ACTIVE GROUP, BULGARIEN

Es war vor langer Zeit, da beschloss die böse Winterhexe den Frühling zu verhindern. Sie versteckte die Sonne und bedeckte alles mit Schnee. So erwachten die Menschen eines Tages und fanden ihre Häuser unter Schnee begraben. In einem kleinen Bergdorf beschloss man, jemanden auf den Berggipfel zu schicken, wo der gute Zauberer Väterchen Frost lebte, um ihn um Hilfe zu bitten. Aber es fand sich niemand, der freiwillig gehen wollte.
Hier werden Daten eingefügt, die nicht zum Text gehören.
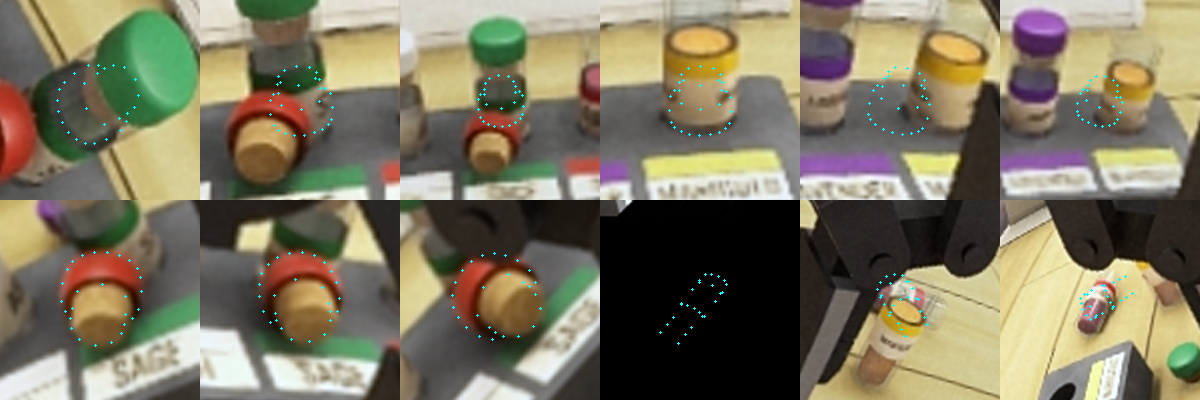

„Ich bin bereit“, sagte ein alter Mann. „Aber ich fürchte, ich bin zu alt.“
„Großvater, ich werde gehen!“, sagte seine kleine Enkelin.
„Nein! Du bist zu zart!“
„Ich habe keine Angst! Meine Füße sind stark!“
„Aber du wirst erfrieren!“
„Ich habe ein warmes Herz.“
„Geh“, sagte der alte Mann. „Ich vertraue deinem Herzen.“

Also ging sie los. Bald sah sie den Berggipfel vor sich. Da erwachten plötzlich die Wirbelstürme: „Wer wagt es unsere Ruhe zu stören?“ Sie fingen an, um das Mädchen herumzuwirbeln. Aber sie ging tapfer weiter, und so riefen die Wirbelstürme ihre Mutter um Hilfe. Ihre Mutter war die Winterhexe. Sie sagte: „Wenn ihr sie nicht mit Gewalt vertreiben könnt, dann versucht es anders. Wir sollten nett und höflich zu ihr sein, damit sie uns vertraut.“ Also ließen die Wirbelstürme von ihr ab und verzogen sich.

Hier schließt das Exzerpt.